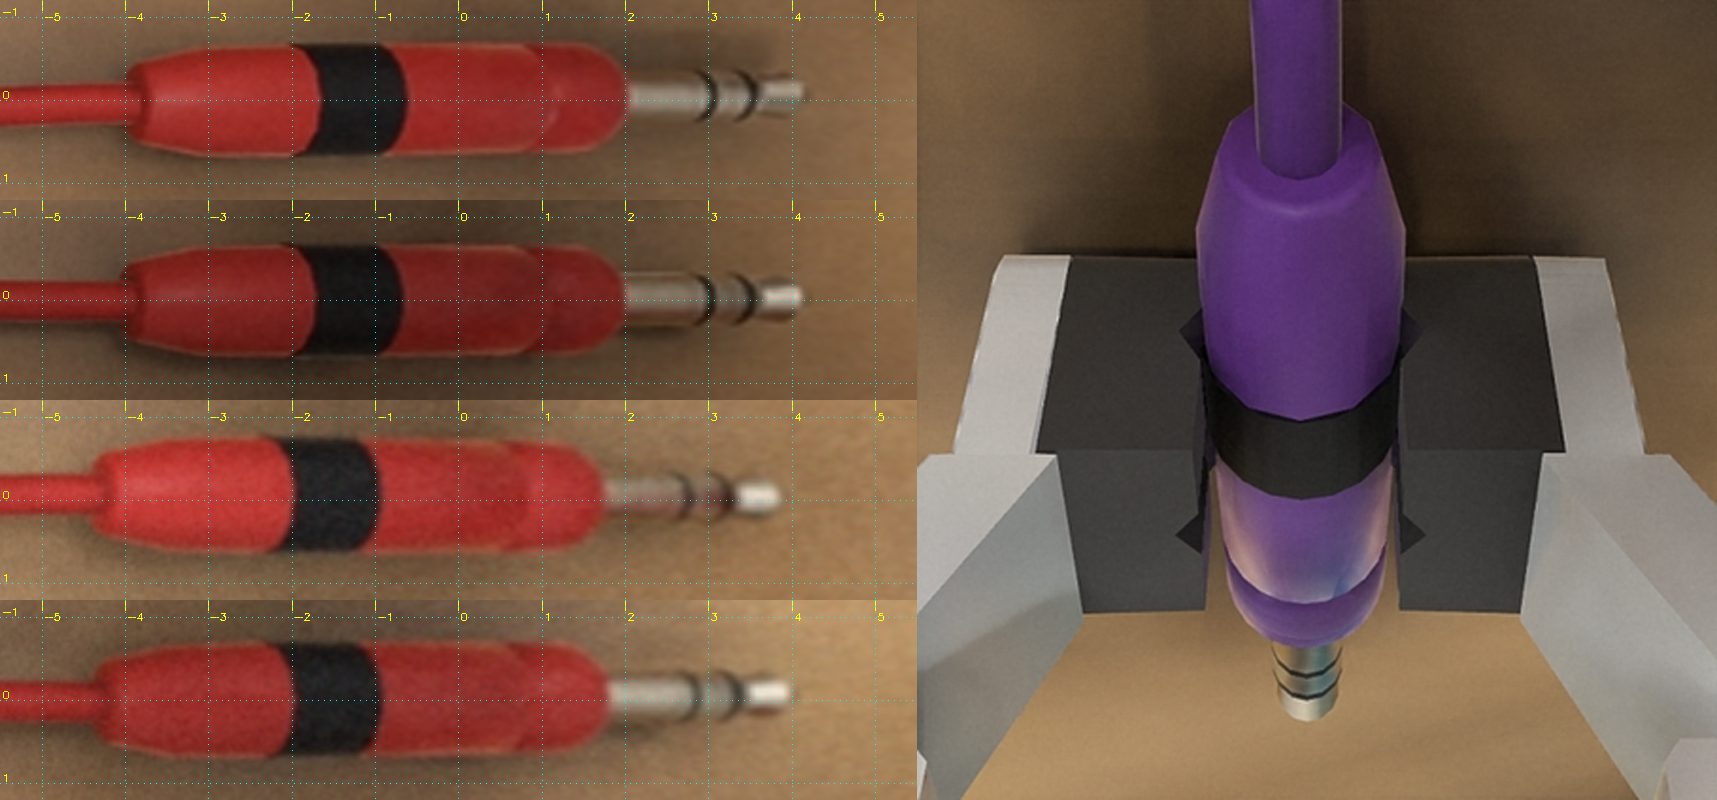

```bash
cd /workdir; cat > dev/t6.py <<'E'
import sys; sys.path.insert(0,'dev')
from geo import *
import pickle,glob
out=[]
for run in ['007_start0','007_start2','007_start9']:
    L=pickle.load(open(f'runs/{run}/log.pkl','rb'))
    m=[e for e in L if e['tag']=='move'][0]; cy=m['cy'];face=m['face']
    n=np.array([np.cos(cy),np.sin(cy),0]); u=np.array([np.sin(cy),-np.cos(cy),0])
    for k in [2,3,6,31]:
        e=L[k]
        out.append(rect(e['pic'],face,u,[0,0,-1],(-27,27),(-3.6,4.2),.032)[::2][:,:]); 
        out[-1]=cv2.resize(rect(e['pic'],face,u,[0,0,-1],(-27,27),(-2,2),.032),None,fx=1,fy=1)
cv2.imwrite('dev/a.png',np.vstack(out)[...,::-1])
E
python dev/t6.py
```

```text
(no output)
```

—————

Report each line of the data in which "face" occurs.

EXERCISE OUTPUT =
    m=[e for e in L if e['tag']=='move'][0]; cy=m['cy'];face=m['face']
        out.append(rect(e['pic'],face,u,[0,0,-1],(-27,27),(-3.6,4.2),.032)[::2][:,:]); 
        out[-1]=cv2.resize(rect(e['pic'],face,u,[0,0,-1],(-27,27),(-2,2),.032),None,fx=1,fy=1)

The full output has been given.